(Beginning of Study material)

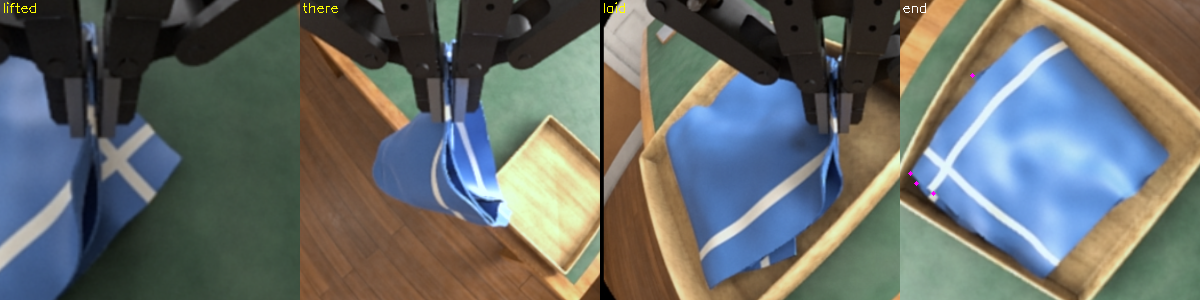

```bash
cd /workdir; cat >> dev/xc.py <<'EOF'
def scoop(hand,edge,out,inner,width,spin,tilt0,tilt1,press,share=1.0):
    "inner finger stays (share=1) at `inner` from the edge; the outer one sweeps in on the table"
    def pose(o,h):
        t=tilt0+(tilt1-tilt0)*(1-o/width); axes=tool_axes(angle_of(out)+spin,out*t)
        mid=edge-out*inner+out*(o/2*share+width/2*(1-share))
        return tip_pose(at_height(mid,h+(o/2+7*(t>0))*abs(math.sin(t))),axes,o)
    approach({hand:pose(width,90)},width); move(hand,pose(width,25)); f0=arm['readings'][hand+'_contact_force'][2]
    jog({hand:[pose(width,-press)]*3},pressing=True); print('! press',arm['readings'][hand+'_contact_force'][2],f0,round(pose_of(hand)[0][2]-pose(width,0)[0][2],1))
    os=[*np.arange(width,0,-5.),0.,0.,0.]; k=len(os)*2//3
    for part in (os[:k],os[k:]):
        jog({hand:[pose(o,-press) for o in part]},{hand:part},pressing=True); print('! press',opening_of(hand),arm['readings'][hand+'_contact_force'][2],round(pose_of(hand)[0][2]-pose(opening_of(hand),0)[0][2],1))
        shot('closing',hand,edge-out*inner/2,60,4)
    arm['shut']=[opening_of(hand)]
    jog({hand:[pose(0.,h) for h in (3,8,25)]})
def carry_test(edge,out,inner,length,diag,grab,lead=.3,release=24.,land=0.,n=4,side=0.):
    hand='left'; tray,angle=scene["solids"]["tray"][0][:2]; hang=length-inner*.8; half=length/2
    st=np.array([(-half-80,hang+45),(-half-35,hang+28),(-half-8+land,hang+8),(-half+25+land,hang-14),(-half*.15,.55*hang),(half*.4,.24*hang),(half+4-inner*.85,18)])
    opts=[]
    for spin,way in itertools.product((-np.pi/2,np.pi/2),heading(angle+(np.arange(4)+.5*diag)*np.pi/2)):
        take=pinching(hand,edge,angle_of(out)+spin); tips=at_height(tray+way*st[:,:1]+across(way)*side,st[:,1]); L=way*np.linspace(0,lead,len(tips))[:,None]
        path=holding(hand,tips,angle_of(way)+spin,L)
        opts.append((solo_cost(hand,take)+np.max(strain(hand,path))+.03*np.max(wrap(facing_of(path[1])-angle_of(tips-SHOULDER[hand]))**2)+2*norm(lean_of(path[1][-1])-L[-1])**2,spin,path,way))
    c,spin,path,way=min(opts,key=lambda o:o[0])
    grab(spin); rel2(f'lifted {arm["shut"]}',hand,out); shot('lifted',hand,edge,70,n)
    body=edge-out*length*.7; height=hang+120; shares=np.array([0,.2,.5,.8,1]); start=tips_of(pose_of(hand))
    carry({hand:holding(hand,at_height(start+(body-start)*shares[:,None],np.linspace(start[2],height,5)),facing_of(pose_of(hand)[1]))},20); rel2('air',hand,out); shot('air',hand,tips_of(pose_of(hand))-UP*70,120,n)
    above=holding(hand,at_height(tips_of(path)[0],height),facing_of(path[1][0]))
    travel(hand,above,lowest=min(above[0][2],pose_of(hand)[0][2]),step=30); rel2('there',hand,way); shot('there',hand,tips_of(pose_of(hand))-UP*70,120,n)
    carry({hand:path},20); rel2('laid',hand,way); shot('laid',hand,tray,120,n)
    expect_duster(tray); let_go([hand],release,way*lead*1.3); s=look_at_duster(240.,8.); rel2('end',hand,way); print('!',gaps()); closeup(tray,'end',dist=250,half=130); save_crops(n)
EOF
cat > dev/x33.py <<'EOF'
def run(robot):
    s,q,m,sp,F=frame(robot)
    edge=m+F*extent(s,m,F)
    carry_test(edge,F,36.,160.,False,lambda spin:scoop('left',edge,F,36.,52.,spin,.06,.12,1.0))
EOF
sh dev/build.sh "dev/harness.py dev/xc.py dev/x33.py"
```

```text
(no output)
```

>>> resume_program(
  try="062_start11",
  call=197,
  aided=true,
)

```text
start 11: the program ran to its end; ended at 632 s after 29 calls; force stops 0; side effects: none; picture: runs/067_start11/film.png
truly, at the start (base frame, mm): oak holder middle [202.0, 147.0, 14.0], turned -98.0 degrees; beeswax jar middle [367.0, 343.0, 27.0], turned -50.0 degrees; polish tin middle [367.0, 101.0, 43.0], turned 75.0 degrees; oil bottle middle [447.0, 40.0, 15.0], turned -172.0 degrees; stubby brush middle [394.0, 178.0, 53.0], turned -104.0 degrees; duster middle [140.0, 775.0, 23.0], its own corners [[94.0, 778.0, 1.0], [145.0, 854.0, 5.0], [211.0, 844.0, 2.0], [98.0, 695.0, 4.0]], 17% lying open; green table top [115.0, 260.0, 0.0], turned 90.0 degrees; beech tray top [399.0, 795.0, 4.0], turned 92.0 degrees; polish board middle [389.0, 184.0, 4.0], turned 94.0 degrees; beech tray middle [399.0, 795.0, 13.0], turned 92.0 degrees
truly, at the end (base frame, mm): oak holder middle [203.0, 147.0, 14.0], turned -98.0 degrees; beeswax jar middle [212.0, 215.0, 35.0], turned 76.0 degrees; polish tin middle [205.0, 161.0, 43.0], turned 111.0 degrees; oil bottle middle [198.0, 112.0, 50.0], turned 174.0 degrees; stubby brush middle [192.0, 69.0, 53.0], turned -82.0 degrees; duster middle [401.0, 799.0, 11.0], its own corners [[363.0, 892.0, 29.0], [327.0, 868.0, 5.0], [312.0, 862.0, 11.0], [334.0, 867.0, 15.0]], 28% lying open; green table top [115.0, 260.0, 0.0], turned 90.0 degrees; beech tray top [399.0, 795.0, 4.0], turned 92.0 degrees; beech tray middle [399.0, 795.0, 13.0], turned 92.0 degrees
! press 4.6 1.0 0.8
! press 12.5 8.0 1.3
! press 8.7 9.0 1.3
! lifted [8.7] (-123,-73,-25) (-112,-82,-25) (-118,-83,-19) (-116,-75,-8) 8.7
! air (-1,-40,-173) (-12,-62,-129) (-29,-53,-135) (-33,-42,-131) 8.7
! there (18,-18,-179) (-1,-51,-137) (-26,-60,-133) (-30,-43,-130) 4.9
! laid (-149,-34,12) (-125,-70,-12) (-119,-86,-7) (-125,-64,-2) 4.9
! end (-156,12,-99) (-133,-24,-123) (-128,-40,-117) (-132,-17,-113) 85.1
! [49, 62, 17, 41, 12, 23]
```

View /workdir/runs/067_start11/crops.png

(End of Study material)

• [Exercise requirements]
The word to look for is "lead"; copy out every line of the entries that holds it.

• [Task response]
def carry_test(edge,out,inner,length,diag,grab,lead=.3,release=24.,land=0.,n=4,side=0.):
        take=pinching(hand,edge,angle_of(out)+spin); tips=at_height(tray+way*st[:,:1]+across(way)*side,st[:,1]); L=way*np.linspace(0,lead,len(tips))[:,None]
    expect_duster(tray); let_go([hand],release,way*lead*1.3); s=look_at_duster(240.,8.); rel2('end',hand,way); print('!',gaps()); closeup(tray,'end',dist=250,half=130); save_crops(n)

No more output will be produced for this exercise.